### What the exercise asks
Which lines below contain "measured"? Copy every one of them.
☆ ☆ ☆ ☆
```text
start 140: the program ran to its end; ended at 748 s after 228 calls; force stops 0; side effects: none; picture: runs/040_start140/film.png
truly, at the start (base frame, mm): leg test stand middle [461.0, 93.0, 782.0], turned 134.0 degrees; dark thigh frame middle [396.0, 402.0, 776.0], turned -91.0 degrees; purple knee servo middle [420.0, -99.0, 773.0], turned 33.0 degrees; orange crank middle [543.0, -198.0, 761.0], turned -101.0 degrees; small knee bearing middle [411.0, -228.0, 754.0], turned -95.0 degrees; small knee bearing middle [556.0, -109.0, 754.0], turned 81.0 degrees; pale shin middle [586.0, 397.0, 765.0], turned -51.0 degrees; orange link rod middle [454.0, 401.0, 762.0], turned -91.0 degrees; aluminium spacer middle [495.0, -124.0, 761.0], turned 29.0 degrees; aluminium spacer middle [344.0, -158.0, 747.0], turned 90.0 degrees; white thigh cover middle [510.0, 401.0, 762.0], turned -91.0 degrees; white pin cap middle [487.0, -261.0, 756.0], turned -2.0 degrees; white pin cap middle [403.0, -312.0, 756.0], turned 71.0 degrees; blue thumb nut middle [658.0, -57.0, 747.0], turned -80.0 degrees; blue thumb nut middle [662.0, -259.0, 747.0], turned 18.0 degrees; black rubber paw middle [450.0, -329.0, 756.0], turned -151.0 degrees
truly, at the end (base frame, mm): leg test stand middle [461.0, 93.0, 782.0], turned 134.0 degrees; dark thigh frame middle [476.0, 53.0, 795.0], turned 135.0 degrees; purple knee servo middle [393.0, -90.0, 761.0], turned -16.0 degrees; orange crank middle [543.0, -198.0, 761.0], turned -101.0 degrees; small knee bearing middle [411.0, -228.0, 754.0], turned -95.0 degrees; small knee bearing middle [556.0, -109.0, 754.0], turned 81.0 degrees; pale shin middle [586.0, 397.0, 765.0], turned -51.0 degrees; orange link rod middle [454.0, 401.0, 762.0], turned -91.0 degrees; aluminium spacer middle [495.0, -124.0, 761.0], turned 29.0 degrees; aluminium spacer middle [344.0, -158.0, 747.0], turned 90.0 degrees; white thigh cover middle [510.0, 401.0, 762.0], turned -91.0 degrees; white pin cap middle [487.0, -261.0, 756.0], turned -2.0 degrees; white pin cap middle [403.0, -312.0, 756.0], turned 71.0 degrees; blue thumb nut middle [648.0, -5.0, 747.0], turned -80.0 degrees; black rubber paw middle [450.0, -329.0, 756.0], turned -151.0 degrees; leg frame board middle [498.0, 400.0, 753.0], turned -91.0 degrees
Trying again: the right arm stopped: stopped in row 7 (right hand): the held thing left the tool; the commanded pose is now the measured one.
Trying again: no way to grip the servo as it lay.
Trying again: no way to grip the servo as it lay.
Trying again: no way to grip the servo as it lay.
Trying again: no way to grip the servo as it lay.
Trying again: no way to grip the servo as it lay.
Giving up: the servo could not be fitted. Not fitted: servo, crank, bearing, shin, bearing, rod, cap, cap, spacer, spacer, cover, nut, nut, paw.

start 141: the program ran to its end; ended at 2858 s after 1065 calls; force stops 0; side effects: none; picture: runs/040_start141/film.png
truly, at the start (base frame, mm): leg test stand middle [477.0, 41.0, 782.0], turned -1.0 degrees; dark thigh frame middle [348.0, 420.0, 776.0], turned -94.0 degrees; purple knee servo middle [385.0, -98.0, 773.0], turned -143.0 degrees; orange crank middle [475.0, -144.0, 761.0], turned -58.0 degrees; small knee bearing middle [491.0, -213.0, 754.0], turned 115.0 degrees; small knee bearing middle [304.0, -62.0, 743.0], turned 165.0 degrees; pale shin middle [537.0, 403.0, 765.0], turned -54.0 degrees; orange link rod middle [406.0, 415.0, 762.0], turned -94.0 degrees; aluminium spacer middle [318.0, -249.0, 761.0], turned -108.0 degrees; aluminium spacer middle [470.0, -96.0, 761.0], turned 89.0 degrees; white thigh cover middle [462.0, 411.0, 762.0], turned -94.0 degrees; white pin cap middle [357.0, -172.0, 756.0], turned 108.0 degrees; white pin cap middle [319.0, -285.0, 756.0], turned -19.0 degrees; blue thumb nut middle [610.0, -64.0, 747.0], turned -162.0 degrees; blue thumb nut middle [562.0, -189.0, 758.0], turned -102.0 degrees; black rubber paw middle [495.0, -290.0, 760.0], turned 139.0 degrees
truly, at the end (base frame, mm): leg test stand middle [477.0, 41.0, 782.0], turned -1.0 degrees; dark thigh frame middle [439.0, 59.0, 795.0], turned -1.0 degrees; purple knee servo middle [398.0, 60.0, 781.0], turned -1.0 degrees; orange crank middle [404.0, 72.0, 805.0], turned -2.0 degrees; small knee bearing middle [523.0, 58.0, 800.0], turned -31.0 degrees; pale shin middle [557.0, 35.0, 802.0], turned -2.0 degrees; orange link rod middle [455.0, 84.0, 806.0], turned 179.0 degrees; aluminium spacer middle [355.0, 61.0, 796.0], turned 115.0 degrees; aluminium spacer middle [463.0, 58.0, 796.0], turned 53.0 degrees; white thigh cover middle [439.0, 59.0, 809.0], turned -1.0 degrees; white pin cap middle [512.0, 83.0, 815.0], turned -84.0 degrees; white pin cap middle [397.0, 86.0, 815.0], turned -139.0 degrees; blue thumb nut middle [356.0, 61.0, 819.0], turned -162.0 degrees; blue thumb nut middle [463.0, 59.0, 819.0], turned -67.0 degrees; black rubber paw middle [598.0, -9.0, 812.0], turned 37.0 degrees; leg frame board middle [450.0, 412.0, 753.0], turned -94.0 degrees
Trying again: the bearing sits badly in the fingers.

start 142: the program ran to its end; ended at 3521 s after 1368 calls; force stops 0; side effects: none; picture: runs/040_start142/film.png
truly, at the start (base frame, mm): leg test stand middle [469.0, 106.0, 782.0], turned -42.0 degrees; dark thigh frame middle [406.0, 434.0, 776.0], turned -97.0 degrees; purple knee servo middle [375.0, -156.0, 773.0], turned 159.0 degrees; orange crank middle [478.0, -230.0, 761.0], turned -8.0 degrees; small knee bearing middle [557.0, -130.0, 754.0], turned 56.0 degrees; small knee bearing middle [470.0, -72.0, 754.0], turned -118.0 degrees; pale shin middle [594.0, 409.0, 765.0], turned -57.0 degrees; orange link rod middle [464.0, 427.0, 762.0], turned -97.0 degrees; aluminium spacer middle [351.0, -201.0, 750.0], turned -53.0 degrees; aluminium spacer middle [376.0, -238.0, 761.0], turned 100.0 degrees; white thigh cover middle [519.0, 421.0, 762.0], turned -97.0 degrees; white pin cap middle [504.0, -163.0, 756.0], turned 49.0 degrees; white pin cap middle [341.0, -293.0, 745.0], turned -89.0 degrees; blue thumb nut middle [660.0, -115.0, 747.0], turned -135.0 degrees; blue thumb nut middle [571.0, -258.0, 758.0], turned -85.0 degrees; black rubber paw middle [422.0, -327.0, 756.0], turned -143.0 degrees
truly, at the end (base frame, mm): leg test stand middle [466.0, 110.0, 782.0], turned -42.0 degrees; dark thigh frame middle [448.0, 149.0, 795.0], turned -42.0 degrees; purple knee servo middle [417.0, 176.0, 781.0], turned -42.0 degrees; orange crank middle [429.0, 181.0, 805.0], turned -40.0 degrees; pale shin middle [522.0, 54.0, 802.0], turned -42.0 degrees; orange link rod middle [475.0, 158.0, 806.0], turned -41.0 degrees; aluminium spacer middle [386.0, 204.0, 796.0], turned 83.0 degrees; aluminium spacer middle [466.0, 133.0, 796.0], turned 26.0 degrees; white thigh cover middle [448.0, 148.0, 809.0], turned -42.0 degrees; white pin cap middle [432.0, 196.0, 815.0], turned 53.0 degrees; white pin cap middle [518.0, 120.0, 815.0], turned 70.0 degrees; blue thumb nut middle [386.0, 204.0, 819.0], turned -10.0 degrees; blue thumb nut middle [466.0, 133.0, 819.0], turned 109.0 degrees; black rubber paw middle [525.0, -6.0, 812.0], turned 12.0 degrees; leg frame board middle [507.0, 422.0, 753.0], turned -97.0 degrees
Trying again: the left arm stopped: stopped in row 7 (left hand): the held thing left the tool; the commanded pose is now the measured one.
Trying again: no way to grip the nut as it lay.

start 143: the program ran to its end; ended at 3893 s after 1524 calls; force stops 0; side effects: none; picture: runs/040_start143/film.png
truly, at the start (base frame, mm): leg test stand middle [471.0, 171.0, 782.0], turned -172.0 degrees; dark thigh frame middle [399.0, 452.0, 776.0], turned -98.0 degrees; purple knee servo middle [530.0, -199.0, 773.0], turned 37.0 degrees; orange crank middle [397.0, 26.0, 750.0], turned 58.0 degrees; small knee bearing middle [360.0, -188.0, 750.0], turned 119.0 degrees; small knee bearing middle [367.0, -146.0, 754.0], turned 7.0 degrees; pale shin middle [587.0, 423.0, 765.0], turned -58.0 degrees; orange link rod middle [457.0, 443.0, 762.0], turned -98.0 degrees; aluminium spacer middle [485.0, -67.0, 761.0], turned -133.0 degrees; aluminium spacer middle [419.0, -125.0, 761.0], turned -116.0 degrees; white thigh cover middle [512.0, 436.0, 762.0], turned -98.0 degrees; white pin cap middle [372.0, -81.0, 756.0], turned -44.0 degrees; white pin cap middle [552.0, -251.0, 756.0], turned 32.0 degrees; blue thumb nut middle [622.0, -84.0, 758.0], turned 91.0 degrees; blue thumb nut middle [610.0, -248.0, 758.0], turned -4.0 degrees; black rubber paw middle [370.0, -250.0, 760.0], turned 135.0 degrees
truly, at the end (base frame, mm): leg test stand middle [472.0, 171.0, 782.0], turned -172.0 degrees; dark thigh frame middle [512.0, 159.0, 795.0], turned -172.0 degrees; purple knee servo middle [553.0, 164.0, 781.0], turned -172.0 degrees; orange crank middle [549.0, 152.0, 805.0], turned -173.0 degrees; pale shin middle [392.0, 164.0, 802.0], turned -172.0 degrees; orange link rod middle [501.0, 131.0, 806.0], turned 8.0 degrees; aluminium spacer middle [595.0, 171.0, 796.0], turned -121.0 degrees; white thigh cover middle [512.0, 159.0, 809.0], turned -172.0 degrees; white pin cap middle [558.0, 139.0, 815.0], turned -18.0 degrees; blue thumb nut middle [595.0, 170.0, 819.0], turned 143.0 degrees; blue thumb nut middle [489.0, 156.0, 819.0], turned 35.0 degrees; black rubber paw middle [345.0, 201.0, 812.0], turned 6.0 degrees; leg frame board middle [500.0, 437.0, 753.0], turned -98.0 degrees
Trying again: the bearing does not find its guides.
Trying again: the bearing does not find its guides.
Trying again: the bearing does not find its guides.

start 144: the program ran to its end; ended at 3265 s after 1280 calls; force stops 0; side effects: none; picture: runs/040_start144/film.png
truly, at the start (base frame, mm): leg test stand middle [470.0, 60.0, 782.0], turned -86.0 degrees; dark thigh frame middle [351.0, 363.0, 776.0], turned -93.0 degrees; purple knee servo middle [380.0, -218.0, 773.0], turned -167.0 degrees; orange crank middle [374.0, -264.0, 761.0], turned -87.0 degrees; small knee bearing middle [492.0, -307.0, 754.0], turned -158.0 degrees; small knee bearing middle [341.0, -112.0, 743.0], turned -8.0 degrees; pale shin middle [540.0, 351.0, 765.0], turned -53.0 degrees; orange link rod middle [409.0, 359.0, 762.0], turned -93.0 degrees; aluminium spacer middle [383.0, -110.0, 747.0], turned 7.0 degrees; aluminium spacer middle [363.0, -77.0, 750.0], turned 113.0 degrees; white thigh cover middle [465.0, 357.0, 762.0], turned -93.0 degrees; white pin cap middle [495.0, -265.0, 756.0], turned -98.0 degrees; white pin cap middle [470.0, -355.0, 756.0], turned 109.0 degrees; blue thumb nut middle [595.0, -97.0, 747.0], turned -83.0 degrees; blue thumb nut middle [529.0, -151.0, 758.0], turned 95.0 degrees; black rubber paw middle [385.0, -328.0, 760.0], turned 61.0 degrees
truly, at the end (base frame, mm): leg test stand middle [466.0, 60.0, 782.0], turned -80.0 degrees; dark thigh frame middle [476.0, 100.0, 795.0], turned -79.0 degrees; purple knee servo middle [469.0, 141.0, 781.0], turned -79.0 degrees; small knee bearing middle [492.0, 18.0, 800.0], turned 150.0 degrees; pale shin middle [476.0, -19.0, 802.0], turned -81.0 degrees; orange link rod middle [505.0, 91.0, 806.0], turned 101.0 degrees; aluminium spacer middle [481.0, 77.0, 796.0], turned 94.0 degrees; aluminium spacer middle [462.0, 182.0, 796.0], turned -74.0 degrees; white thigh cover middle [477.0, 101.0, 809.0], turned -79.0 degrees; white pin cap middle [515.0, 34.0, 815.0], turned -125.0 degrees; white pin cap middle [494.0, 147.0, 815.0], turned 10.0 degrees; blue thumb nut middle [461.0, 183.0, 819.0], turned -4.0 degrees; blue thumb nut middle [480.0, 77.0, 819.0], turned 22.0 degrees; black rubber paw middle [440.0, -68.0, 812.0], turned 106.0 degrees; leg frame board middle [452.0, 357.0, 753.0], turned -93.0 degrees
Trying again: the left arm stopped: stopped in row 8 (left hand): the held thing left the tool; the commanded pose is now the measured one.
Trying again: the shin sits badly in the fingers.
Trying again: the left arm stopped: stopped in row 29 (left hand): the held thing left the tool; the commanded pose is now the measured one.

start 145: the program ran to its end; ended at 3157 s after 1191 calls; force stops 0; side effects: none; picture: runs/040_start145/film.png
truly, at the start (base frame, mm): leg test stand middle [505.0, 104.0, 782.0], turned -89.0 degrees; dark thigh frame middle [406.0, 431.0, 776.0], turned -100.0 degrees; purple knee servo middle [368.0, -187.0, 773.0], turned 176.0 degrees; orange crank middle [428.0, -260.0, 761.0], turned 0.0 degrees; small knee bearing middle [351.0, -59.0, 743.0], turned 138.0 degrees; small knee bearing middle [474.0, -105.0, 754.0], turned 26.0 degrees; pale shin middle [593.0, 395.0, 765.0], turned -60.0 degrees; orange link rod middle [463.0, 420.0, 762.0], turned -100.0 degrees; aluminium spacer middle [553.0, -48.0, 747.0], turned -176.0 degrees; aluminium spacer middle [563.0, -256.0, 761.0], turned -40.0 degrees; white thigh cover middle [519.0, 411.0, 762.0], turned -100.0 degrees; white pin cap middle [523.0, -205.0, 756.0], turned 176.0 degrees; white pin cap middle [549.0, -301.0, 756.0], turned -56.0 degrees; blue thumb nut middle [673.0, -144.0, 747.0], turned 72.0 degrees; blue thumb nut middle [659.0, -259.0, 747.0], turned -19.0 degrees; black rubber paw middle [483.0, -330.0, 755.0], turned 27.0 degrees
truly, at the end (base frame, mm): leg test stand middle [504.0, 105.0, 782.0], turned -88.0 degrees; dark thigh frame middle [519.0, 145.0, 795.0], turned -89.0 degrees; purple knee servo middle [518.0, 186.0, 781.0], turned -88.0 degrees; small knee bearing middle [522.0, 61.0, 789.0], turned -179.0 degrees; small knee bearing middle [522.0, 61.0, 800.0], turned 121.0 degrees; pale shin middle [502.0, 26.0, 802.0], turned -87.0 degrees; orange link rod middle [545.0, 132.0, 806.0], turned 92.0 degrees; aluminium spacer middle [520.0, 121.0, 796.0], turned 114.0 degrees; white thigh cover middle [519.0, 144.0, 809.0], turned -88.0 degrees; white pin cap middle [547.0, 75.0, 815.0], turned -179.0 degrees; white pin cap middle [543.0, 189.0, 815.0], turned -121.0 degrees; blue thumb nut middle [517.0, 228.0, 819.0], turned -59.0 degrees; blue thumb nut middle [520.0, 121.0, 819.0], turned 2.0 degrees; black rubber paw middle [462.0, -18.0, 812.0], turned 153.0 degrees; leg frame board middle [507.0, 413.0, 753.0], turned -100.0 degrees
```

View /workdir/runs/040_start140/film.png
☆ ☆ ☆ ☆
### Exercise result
Trying again: the right arm stopped: stopped in row 7 (right hand): the held thing left the tool; the commanded pose is now the measured one.
Trying again: the left arm stopped: stopped in row 7 (left hand): the held thing left the tool; the commanded pose is now the measured one.
Trying again: the left arm stopped: stopped in row 8 (left hand): the held thing left the tool; the commanded pose is now the measured one.
Trying again: the left arm stopped: stopped in row 29 (left hand): the held thing left the tool; the commanded pose is now the measured one.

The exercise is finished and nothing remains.